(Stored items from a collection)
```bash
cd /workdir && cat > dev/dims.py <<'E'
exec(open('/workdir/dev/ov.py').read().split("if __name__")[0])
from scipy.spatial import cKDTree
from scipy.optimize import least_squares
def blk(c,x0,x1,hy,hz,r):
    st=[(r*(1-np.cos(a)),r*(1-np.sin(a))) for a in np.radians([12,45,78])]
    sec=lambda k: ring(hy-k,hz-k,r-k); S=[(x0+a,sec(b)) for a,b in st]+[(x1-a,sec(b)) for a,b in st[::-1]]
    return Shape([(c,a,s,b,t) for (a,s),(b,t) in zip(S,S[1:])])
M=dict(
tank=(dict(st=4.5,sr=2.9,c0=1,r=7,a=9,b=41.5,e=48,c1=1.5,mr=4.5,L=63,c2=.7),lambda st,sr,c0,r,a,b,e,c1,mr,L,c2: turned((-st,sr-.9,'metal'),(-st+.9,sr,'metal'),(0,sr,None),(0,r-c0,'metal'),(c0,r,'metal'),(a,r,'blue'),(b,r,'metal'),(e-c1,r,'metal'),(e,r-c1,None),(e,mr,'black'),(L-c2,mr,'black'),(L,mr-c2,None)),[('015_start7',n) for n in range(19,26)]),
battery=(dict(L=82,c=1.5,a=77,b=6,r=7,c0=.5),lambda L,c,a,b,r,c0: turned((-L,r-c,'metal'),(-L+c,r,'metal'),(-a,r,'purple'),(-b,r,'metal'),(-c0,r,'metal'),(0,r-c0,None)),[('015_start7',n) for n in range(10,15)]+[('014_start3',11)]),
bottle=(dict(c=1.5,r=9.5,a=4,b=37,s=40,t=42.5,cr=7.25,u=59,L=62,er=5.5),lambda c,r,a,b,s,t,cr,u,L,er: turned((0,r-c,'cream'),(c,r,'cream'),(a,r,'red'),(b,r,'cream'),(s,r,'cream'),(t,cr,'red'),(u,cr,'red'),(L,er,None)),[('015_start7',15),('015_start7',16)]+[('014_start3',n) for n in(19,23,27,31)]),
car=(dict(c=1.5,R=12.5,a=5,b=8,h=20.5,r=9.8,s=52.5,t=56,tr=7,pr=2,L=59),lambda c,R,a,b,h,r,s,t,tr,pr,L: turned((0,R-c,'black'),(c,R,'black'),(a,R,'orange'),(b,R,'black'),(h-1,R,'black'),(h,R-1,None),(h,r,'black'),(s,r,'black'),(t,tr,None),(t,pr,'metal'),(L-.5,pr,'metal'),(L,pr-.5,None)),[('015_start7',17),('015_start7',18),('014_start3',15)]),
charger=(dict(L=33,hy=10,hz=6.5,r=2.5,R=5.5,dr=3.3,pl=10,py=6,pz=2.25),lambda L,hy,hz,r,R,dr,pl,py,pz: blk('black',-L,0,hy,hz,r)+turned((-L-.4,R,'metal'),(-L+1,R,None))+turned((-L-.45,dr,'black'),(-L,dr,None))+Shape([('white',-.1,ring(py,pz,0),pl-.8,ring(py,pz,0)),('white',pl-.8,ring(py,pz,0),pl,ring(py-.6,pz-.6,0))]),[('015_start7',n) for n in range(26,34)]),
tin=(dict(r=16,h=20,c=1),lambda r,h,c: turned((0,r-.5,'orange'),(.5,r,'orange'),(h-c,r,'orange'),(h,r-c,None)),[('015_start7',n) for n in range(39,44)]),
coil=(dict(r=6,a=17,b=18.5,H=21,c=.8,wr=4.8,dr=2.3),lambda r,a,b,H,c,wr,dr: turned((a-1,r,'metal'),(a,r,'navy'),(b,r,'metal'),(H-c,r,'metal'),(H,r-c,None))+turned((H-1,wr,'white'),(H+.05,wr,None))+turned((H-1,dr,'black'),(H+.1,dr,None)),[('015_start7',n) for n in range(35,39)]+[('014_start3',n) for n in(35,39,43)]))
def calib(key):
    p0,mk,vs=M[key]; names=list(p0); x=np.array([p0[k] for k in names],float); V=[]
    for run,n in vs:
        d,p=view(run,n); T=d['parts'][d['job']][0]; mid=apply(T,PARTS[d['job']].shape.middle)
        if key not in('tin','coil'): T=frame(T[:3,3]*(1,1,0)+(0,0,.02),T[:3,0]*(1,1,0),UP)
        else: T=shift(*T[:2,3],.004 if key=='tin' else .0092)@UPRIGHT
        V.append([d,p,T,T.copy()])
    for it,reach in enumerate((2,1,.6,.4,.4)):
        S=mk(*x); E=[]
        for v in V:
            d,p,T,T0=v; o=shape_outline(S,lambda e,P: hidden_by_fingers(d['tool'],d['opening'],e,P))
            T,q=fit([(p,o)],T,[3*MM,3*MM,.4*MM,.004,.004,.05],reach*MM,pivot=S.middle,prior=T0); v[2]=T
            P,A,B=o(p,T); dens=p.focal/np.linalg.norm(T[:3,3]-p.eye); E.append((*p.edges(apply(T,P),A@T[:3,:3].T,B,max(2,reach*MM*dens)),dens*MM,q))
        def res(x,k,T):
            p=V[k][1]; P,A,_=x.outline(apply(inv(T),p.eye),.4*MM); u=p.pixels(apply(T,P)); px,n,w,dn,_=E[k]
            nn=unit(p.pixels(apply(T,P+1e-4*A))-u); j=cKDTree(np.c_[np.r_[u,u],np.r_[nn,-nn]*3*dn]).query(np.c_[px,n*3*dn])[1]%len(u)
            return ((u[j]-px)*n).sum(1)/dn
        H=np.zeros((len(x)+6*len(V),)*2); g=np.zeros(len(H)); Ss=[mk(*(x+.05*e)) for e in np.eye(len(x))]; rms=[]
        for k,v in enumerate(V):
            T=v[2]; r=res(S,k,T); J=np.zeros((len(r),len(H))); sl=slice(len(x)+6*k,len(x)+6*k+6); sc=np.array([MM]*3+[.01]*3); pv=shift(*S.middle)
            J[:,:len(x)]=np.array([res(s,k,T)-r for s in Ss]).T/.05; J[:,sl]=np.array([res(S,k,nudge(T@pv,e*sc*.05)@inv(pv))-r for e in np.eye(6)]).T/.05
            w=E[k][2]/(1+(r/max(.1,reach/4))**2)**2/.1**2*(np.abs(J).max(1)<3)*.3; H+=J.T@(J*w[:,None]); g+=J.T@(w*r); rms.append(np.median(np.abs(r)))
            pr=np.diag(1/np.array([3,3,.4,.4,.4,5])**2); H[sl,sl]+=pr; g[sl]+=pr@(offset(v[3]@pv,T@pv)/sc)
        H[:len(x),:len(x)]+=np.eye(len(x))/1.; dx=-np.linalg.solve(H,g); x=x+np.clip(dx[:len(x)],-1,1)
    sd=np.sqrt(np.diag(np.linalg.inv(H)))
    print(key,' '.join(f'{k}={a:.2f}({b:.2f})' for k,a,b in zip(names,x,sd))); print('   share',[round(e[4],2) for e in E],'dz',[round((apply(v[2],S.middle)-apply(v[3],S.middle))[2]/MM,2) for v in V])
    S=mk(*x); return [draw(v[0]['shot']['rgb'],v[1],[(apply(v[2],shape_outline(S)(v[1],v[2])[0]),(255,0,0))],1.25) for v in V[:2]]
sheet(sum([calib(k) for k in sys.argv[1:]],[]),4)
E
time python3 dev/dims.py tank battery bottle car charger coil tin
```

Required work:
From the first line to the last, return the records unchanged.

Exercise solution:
```bash
cd /workdir && cat > dev/dims.py <<'E'
exec(open('/workdir/dev/ov.py').read().split("if __name__")[0])
from scipy.spatial import cKDTree
from scipy.optimize import least_squares
def blk(c,x0,x1,hy,hz,r):
    st=[(r*(1-np.cos(a)),r*(1-np.sin(a))) for a in np.radians([12,45,78])]
    sec=lambda k: ring(hy-k,hz-k,r-k); S=[(x0+a,sec(b)) for a,b in st]+[(x1-a,sec(b)) for a,b in st[::-1]]
    return Shape([(c,a,s,b,t) for (a,s),(b,t) in zip(S,S[1:])])
M=dict(
tank=(dict(st=4.5,sr=2.9,c0=1,r=7,a=9,b=41.5,e=48,c1=1.5,mr=4.5,L=63,c2=.7),lambda st,sr,c0,r,a,b,e,c1,mr,L,c2: turned((-st,sr-.9,'metal'),(-st+.9,sr,'metal'),(0,sr,None),(0,r-c0,'metal'),(c0,r,'metal'),(a,r,'blue'),(b,r,'metal'),(e-c1,r,'metal'),(e,r-c1,None),(e,mr,'black'),(L-c2,mr,'black'),(L,mr-c2,None)),[('015_start7',n) for n in range(19,26)]),
battery=(dict(L=82,c=1.5,a=77,b=6,r=7,c0=.5),lambda L,c,a,b,r,c0: turned((-L,r-c,'metal'),(-L+c,r,'metal'),(-a,r,'purple'),(-b,r,'metal'),(-c0,r,'metal'),(0,r-c0,None)),[('015_start7',n) for n in range(10,15)]+[('014_start3',11)]),
bottle=(dict(c=1.5,r=9.5,a=4,b=37,s=40,t=42.5,cr=7.25,u=59,L=62,er=5.5),lambda c,r,a,b,s,t,cr,u,L,er: turned((0,r-c,'cream'),(c,r,'cream'),(a,r,'red'),(b,r,'cream'),(s,r,'cream'),(t,cr,'red'),(u,cr,'red'),(L,er,None)),[('015_start7',15),('015_start7',16)]+[('014_start3',n) for n in(19,23,27,31)]),
car=(dict(c=1.5,R=12.5,a=5,b=8,h=20.5,r=9.8,s=52.5,t=56,tr=7,pr=2,L=59),lambda c,R,a,b,h,r,s,t,tr,pr,L: turned((0,R-c,'black'),(c,R,'black'),(a,R,'orange'),(b,R,'black'),(h-1,R,'black'),(h,R-1,None),(h,r,'black'),(s,r,'black'),(t,tr,None),(t,pr,'metal'),(L-.5,pr,'metal'),(L,pr-.5,None)),[('015_start7',17),('015_start7',18),('014_start3',15)]),
charger=(dict(L=33,hy=10,hz=6.5,r=2.5,R=5.5,dr=3.3,pl=10,py=6,pz=2.25),lambda L,hy,hz,r,R,dr,pl,py,pz: blk('black',-L,0,hy,hz,r)+turned((-L-.4,R,'metal'),(-L+1,R,None))+turned((-L-.45,dr,'black'),(-L,dr,None))+Shape([('white',-.1,ring(py,pz,0),pl-.8,ring(py,pz,0)),('white',pl-.8,ring(py,pz,0),pl,ring(py-.6,pz-.6,0))]),[('015_start7',n) for n in range(26,34)]),
tin=(dict(r=16,h=20,c=1),lambda r,h,c: turned((0,r-.5,'orange'),(.5,r,'orange'),(h-c,r,'orange'),(h,r-c,None)),[('015_start7',n) for n in range(39,44)]),
coil=(dict(r=6,a=17,b=18.5,H=21,c=.8,wr=4.8,dr=2.3),lambda r,a,b,H,c,wr,dr: turned((a-1,r,'metal'),(a,r,'navy'),(b,r,'metal'),(H-c,r,'metal'),(H,r-c,None))+turned((H-1,wr,'white'),(H+.05,wr,None))+turned((H-1,dr,'black'),(H+.1,dr,None)),[('015_start7',n) for n in range(35,39)]+[('014_start3',n) for n in(35,39,43)]))
def calib(key):
    p0,mk,vs=M[key]; names=list(p0); x=np.array([p0[k] for k in names],float); V=[]
    for run,n in vs:
        d,p=view(run,n); T=d['parts'][d['job']][0]; mid=apply(T,PARTS[d['job']].shape.middle)
        if key not in('tin','coil'): T=frame(T[:3,3]*(1,1,0)+(0,0,.02),T[:3,0]*(1,1,0),UP)
        else: T=shift(*T[:2,3],.004 if key=='tin' else .0092)@UPRIGHT
        V.append([d,p,T,T.copy()])
    for it,reach in enumerate((2,1,.6,.4,.4)):
        S=mk(*x); E=[]
        for v in V:
            d,p,T,T0=v; o=shape_outline(S,lambda e,P: hidden_by_fingers(d['tool'],d['opening'],e,P))
            T,q=fit([(p,o)],T,[3*MM,3*MM,.4*MM,.004,.004,.05],reach*MM,pivot=S.middle,prior=T0); v[2]=T
            P,A,B=o(p,T); dens=p.focal/np.linalg.norm(T[:3,3]-p.eye); E.append((*p.edges(apply(T,P),A@T[:3,:3].T,B,max(2,reach*MM*dens)),dens*MM,q))
        def res(x,k,T):
            p=V[k][1]; P,A,_=x.outline(apply(inv(T),p.eye),.4*MM); u=p.pixels(apply(T,P)); px,n,w,dn,_=E[k]
            nn=unit(p.pixels(apply(T,P+1e-4*A))-u); j=cKDTree(np.c_[np.r_[u,u],np.r_[nn,-nn]*3*dn]).query(np.c_[px,n*3*dn])[1]%len(u)
            return ((u[j]-px)*n).sum(1)/dn
        H=np.zeros((len(x)+6*len(V),)*2); g=np.zeros(len(H)); Ss=[mk(*(x+.05*e)) for e in np.eye(len(x))]; rms=[]
        for k,v in enumerate(V):
            T=v[2]; r=res(S,k,T); J=np.zeros((len(r),len(H))); sl=slice(len(x)+6*k,len(x)+6*k+6); sc=np.array([MM]*3+[.01]*3); pv=shift(*S.middle)
            J[:,:len(x)]=np.array([res(s,k,T)-r for s in Ss]).T/.05; J[:,sl]=np.array([res(S,k,nudge(T@pv,e*sc*.05)@inv(pv))-r for e in np.eye(6)]).T/.05
            w=E[k][2]/(1+(r/max(.1,reach/4))**2)**2/.1**2*(np.abs(J).max(1)<3)*.3; H+=J.T@(J*w[:,None]); g+=J.T@(w*r); rms.append(np.median(np.abs(r)))
            pr=np.diag(1/np.array([3,3,.4,.4,.4,5])**2); H[sl,sl]+=pr; g[sl]+=pr@(offset(v[3]@pv,T@pv)/sc)
        H[:len(x),:len(x)]+=np.eye(len(x))/1.; dx=-np.linalg.solve(H,g); x=x+np.clip(dx[:len(x)],-1,1)
    sd=np.sqrt(np.diag(np.linalg.inv(H)))
    print(key,' '.join(f'{k}={a:.2f}({b:.2f})' for k,a,b in zip(names,x,sd))); print('   share',[round(e[4],2) for e in E],'dz',[round((apply(v[2],S.middle)-apply(v[3],S.middle))[2]/MM,2) for v in V])
    S=mk(*x); return [draw(v[0]['shot']['rgb'],v[1],[(apply(v[2],shape_outline(S)(v[1],v[2])[0]),(255,0,0))],1.25) for v in V[:2]]
sheet(sum([calib(k) for k in sys.argv[1:]],[]),4)
E
time python3 dev/dims.py tank battery bottle car charger coil tin
```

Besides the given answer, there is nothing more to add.